Ivon Hitchens, gardens + all roads lead to Suffolk

Above a splendid book  ! below : A watercolour scribble of mine, very loosely inspired by Ivon Hitchens I recently borrowed the above book about the painter Ivon Hitchens and this has lead to an interesting string of further research and coincidences. I don’t know whether it’s just me but I seem to be drawn…

Above a splendid book  !

below : A watercolour scribble of mine, very loosely inspired by Ivon Hitchens

I recently borrowed the above book about the painter Ivon Hitchens and this has lead to an interesting string of further research and coincidences.

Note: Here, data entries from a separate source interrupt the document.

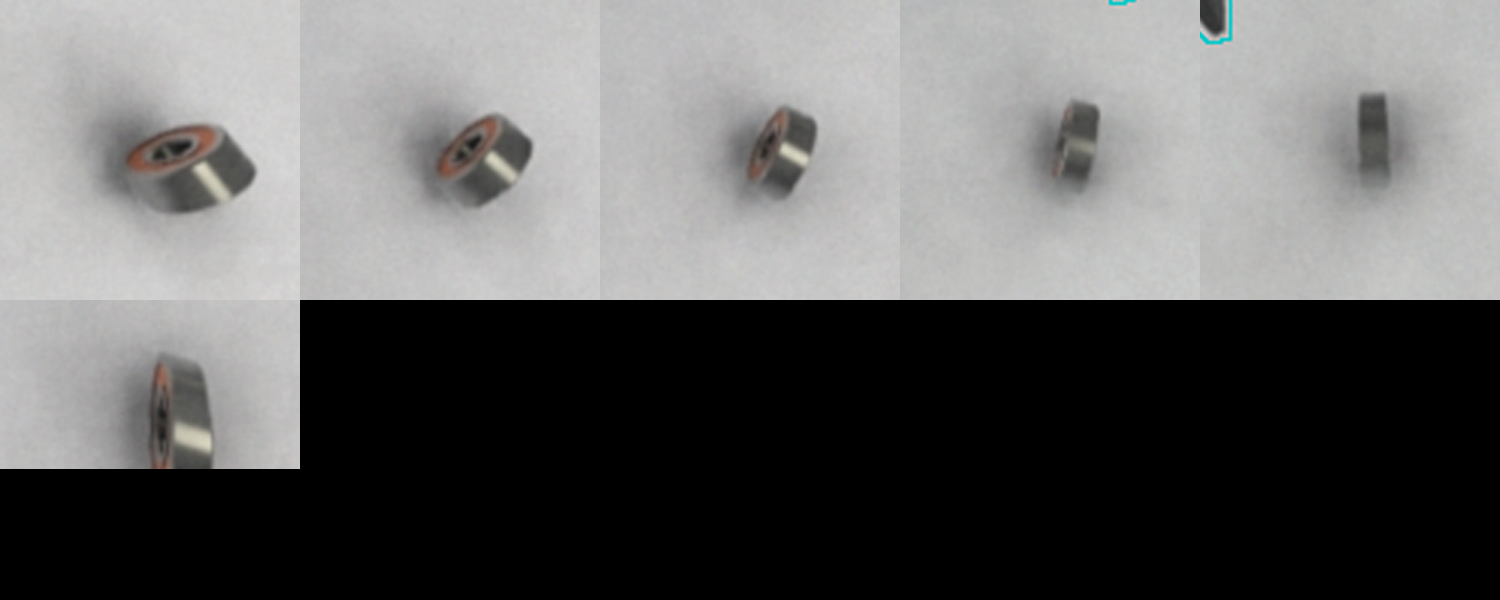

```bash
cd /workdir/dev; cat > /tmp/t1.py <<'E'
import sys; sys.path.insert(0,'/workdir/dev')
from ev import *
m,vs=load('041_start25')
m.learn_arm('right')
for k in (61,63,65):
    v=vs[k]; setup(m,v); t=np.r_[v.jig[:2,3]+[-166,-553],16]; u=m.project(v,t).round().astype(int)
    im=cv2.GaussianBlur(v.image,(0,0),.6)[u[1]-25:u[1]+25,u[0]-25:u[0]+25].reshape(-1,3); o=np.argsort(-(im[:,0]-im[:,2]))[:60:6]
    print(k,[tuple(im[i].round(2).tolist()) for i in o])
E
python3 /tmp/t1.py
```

I don’t know whether it’s just me but I seem to be drawn to artists whose work or “style” is quite different from my own. I am a figurative painter , whereas Hitchens, is better known for his bold abstracts. A similarity exists in our choice of subject matter : Still Life’s, Nudes, Flowers and Landscapes.

I am no art critic but in my opinion, Hitchens has been overlooked  – (certainly by me). He was born in Kensington, London in 1893 and was the only son of the successful portrait painter Alfred Hitchens.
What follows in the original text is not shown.